- Theatrical release poster
- Directed by: Norman Lee
- Screenplay by: Norman Lee Doris Davison
- Produced by: John Argyle
- Starring: Michael Martin-Harvey Chili Bouchier Valentine Dyall Bruce Belfrage Ronald Adam
- Cinematography: Exterior photography: Ted Wooldridge Moray Grant Jim Goding
- Edited by: Charles Beaumont
- Music by: Composed & arranged by: Guy Jones
- Production company: Argyle British Productions
- Distributed by: Monarch Film Corporation
- Release date: 30 June 1949 (UK);
- Running time: 88 minutes
- Country: United Kingdom
- Language: English

= The Case of Charles Peace =

1949 British film by Norman Lee

The Case of Charles Peace (also known as The Trials of Charley Peace and Trials of Charles Peace) is a 1949 British crime film directed by Norman Lee and starring Michael Martin Harvey, Chili Bouchier and Valentine Dyall. The screenplay was by Lee and Doris Davison, based on the real-life Victorian murderer Charles Peace.

==Plot==
The story of the nineteenth century burglar and murderer Charles Peace is told in flashback in a lecture by Sir Clement Barnes KC at Hendon Police College: Peace's murder of Arthur Dyson, his subsequent false identities, his career as a burglar, and his shooting of a policeman. For these crimes he is eventually arrested, tried, and sentenced to death by hanging.

==Cast==
- Michael Martin Harvey as Charles Peace
- Chili Bouchier as Katherine Dyson
- Valentine Dyall as Storyteller Sir Clement Barnes KC
- Bruce Belfrage as prosecution counsel Foster
- Ronald Adam as defence counsel Lockwood
- Roberta Huby as Sue Thompson
- Peter Forbes-Robertson as William Habron
- Kathleen Rooney as Mary
- Richard Shayne as Arthur Dyson
- Jean Shepeard as Hannah Peace
- John Kelly as Father O'Brien
- Peter Gawthorne as Mr. Justice Lopes
- Hamilton Deane as Mr. Justice Hawkins
- Robert McLachlan as Mr. Justice Lindley
- Gordon Court as Inspector Phillips
- Bartlett Mullins as Mr. Brion
- Rose Howlett as Mrs. Brion
- Liam Gaffney as Leresche
- Howard Douglas as Littlewood
- Edward Evans as Police Sergeant (uncredited)

==Reception==
The Monthly Film Bulletin wrote: "Apart from too many flashbacks within flashbacks, which are apt to confuse, this is a well-made, interesting and wholly absorbing film of an authentic story based on records of British justice. Much of the films success is due to Michael Martin-Harvey's brilliant characterisation of the eccentric, Jekyll and Hyde-like Peace. Chili Bouchier makes a successful come-back as Katherine, and heads an adequate supporting cast."

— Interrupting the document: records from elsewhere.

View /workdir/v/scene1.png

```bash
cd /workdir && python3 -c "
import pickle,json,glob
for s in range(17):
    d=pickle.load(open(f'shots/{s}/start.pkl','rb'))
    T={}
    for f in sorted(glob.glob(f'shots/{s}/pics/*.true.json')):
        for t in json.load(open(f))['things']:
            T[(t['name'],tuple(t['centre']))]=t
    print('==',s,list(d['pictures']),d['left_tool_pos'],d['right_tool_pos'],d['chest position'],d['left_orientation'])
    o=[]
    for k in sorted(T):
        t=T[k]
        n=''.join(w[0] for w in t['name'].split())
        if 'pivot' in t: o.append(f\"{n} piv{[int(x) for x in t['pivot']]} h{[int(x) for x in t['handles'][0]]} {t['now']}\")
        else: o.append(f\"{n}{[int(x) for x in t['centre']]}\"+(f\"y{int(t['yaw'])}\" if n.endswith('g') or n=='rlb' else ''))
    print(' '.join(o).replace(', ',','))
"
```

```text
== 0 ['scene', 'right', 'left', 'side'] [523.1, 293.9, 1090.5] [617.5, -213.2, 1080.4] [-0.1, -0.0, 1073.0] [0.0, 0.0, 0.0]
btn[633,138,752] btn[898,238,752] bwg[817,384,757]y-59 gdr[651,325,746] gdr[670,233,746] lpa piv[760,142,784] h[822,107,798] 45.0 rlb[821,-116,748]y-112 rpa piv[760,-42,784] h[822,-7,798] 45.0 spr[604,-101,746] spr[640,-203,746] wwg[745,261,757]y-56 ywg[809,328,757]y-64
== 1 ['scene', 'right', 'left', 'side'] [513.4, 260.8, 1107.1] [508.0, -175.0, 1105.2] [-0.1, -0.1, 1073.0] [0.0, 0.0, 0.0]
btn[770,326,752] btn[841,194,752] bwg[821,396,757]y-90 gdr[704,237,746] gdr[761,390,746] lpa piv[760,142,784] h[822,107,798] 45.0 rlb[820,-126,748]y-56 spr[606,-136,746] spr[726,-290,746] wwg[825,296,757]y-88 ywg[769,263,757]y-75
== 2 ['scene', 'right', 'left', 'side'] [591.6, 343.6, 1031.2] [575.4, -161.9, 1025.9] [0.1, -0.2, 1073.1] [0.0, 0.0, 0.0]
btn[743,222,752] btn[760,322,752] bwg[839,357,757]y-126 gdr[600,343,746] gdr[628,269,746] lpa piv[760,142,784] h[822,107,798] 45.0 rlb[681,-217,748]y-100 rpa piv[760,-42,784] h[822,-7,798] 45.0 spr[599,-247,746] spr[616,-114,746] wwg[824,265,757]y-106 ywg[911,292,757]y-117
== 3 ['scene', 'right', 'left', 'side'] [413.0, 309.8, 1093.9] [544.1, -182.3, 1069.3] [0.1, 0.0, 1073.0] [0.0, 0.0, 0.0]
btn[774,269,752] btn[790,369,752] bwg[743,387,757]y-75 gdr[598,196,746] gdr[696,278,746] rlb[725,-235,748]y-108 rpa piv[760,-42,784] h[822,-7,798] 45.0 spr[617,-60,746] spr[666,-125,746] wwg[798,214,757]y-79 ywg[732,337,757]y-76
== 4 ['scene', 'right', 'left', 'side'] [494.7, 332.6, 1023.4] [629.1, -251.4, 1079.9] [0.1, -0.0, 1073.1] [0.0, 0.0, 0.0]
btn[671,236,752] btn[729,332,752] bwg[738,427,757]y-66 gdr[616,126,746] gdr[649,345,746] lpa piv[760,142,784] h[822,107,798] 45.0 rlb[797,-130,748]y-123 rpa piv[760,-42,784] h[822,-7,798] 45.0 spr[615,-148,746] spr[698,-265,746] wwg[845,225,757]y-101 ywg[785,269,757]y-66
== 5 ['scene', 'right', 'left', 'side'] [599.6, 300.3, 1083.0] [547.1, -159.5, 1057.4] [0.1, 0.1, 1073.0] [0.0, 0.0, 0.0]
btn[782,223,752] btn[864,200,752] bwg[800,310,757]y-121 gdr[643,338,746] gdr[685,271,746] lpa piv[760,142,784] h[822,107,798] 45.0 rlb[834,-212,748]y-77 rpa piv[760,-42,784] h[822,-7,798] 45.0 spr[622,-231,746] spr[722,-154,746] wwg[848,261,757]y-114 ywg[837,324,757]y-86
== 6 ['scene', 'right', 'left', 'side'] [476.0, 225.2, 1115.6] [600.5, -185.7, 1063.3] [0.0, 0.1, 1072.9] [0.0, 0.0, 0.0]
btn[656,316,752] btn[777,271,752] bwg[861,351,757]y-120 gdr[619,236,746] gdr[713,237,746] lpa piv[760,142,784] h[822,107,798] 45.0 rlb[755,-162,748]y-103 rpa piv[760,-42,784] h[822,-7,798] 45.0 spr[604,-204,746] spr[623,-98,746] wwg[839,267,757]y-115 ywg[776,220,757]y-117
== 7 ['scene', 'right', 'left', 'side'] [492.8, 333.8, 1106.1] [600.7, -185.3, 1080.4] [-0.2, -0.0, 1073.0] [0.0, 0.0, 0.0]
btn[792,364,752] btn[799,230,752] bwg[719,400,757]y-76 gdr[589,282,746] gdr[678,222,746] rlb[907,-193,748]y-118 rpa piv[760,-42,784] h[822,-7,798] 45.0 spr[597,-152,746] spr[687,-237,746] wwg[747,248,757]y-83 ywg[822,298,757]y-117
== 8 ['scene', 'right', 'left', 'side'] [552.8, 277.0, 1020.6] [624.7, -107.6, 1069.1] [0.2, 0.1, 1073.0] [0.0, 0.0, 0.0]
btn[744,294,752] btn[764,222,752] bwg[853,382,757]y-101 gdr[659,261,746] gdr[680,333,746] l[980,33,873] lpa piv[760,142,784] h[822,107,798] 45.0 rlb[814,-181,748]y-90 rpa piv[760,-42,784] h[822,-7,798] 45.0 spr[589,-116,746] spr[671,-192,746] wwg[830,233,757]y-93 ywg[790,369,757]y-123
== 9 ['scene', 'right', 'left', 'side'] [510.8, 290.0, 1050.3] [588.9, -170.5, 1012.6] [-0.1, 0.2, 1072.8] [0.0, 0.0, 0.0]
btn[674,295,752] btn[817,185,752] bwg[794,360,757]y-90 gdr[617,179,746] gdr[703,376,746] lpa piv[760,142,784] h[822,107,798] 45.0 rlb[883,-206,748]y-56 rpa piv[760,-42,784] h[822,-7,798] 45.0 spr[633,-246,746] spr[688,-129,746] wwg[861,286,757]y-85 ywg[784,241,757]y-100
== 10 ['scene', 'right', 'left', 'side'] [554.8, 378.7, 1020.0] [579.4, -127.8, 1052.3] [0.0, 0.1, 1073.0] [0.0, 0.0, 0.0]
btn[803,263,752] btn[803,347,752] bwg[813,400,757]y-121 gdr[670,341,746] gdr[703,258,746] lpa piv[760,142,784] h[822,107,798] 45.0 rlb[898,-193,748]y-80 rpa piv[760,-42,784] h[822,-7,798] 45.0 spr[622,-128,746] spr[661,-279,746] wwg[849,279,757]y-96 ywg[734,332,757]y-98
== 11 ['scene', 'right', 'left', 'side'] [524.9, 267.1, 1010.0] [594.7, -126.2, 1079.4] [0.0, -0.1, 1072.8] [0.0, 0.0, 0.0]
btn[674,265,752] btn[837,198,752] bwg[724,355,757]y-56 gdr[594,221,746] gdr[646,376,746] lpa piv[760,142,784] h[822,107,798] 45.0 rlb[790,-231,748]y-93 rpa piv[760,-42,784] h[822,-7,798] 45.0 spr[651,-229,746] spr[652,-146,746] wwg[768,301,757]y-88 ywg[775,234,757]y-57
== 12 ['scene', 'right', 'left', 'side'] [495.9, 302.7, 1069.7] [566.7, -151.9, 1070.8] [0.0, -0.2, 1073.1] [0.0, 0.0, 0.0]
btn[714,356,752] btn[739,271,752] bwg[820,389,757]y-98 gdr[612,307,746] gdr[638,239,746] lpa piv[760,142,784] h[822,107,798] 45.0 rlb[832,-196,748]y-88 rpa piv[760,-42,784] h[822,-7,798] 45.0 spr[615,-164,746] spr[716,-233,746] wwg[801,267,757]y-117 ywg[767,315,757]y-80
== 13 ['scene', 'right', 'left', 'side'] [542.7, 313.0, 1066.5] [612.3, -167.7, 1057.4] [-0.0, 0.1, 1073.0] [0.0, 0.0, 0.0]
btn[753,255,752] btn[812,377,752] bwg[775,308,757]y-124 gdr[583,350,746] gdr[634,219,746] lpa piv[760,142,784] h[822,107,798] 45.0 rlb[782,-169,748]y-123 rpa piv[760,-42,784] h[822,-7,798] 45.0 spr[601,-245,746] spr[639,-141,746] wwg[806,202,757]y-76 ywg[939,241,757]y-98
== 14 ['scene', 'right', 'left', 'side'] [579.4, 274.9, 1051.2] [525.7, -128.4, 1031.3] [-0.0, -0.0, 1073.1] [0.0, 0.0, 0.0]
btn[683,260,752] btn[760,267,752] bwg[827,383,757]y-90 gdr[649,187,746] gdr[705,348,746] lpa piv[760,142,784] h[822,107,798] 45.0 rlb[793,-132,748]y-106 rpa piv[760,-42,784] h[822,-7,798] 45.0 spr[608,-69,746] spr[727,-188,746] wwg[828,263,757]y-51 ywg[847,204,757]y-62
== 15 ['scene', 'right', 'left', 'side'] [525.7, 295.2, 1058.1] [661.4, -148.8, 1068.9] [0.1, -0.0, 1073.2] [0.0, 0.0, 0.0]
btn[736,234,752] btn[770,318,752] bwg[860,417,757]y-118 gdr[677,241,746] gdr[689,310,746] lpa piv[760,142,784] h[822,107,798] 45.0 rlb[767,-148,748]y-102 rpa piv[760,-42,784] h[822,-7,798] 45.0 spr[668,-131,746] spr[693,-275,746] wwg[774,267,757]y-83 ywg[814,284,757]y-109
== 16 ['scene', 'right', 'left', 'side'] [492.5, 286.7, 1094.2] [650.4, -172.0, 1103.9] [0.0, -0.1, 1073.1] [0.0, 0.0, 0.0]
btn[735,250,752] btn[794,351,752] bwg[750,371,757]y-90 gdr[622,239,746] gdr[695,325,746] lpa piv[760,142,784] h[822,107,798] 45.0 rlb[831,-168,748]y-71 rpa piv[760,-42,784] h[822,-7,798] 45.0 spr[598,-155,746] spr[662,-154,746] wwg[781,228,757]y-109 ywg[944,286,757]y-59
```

Kine Weekly wrote: "Michael Martin-Harvey, mincing and menacing in turn, does a sound acting job as Charlie Peace. Chili Bouchier, Jean Shepeard and Roberta Huby are slightly less effective as Mrs. Dyson, Mrs. Peace and Sue Thompson, respectively."

Picture Show wrote: "Thoroughly entertaining within its modest limits is this reconstruction of the amazing career of Charles Peace ... Michael Martin-Harvey gives a compelling performance as the sinister little man."

In British Sound Films: The Studio Years 1928–1959 David Quinlan rated the film as "average", writing: "Good central performance holds the attention."